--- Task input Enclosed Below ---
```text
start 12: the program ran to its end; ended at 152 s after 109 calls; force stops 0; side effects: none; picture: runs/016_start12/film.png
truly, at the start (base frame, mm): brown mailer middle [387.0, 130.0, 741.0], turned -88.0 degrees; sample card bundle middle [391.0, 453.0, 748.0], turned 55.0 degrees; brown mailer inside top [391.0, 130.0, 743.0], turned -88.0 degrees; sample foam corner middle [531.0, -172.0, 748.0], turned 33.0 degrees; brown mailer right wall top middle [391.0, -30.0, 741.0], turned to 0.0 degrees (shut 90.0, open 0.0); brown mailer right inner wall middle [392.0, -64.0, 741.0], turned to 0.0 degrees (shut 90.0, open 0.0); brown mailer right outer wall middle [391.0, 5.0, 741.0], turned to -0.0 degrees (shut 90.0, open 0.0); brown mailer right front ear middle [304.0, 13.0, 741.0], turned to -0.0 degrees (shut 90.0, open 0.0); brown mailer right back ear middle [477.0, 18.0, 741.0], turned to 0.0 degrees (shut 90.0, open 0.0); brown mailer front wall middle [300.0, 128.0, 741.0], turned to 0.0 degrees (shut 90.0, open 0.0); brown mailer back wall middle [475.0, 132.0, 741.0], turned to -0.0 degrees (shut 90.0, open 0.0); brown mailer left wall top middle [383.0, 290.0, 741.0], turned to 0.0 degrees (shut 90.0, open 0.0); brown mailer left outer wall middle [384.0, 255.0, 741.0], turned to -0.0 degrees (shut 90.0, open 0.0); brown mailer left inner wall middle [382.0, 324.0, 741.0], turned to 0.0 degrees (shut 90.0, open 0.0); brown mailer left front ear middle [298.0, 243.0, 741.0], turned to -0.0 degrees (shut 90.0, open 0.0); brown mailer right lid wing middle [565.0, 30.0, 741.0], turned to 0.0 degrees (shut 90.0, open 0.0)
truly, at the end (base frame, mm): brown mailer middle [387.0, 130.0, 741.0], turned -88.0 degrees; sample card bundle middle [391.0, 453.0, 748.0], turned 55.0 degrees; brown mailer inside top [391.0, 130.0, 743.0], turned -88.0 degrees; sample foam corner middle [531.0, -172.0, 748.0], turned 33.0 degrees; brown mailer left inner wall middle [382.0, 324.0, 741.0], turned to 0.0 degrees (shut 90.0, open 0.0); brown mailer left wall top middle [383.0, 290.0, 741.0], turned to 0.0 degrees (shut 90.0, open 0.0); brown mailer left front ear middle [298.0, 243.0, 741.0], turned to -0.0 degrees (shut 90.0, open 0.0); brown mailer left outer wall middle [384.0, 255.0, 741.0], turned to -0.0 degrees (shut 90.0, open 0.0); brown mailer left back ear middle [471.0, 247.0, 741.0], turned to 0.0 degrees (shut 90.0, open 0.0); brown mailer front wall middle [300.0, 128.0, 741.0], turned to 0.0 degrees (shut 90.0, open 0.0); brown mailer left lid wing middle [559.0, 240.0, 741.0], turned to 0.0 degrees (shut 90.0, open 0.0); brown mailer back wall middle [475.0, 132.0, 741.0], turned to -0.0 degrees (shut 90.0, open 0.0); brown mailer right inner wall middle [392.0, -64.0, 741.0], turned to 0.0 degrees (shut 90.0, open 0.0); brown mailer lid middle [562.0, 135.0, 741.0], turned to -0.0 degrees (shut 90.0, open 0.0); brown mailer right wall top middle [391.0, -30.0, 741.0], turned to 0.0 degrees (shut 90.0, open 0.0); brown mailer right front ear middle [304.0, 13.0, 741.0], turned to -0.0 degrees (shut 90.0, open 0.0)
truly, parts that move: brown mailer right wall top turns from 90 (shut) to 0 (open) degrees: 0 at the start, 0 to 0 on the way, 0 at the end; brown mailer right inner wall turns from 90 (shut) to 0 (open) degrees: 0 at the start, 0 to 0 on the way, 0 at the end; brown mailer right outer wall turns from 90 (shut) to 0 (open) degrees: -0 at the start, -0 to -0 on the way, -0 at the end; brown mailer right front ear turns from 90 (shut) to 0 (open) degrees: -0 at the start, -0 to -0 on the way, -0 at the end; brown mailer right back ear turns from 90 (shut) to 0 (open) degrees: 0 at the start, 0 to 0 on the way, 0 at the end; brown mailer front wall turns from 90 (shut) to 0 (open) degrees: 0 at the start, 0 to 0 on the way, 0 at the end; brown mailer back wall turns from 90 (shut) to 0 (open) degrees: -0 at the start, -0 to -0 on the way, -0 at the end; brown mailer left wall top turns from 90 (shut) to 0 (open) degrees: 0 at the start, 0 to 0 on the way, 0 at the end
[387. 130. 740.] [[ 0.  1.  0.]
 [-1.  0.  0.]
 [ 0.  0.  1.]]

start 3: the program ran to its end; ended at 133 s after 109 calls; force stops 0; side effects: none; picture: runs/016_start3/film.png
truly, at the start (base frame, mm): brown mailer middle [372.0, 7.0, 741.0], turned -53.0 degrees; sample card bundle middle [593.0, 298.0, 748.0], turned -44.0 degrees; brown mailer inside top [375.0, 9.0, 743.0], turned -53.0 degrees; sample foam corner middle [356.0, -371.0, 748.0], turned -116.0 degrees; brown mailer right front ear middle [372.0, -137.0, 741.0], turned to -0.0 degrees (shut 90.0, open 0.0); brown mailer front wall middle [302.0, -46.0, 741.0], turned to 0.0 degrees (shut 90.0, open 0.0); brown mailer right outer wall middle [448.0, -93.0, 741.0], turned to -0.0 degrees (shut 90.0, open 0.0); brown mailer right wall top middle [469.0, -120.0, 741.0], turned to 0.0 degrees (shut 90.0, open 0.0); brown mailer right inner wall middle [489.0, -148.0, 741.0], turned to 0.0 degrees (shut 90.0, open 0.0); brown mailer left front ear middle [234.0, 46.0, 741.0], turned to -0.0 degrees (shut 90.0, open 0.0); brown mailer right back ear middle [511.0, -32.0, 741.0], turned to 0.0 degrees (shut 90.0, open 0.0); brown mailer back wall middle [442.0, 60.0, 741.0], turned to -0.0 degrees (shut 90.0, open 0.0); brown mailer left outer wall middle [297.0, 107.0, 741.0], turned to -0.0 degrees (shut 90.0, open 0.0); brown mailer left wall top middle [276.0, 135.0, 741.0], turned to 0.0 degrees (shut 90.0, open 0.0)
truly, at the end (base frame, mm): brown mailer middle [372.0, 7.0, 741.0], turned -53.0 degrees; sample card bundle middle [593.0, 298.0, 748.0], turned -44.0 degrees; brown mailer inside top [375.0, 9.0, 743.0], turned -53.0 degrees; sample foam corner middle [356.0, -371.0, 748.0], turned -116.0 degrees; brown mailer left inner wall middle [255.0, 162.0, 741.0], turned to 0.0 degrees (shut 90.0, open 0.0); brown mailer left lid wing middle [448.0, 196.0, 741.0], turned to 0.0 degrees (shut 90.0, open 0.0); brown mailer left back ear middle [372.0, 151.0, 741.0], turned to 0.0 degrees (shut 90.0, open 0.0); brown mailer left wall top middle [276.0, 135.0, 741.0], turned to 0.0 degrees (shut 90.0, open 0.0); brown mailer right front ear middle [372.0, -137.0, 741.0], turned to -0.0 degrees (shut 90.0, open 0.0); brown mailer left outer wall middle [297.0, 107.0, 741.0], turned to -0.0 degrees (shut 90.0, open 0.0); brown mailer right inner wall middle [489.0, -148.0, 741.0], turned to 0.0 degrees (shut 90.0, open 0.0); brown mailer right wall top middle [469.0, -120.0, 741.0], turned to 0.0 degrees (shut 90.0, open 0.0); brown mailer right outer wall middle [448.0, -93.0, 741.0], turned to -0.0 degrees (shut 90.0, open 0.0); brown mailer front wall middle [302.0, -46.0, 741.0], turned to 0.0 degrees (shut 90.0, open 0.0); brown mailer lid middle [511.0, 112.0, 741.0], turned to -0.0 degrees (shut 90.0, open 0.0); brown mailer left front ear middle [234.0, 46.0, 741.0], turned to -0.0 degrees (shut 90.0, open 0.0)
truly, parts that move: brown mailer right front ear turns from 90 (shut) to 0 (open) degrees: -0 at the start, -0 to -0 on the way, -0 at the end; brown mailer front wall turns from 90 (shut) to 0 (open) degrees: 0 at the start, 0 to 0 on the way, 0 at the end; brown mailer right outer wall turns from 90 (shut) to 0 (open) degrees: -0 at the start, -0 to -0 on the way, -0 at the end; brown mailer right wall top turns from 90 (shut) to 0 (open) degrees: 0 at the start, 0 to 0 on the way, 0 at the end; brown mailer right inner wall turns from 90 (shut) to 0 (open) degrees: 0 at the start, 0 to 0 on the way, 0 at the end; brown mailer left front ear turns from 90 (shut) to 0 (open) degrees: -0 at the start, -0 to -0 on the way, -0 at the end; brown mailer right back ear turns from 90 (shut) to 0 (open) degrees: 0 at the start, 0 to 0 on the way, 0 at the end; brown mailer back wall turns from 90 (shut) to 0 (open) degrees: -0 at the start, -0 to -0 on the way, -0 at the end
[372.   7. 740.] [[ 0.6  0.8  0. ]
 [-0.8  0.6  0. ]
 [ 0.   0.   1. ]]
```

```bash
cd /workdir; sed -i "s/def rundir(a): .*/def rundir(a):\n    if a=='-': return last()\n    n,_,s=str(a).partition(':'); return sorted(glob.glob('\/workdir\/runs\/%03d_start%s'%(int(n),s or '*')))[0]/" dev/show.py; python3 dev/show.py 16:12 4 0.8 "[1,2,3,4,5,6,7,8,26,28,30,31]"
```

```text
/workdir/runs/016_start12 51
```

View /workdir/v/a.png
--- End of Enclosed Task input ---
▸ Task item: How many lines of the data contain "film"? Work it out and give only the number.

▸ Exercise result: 2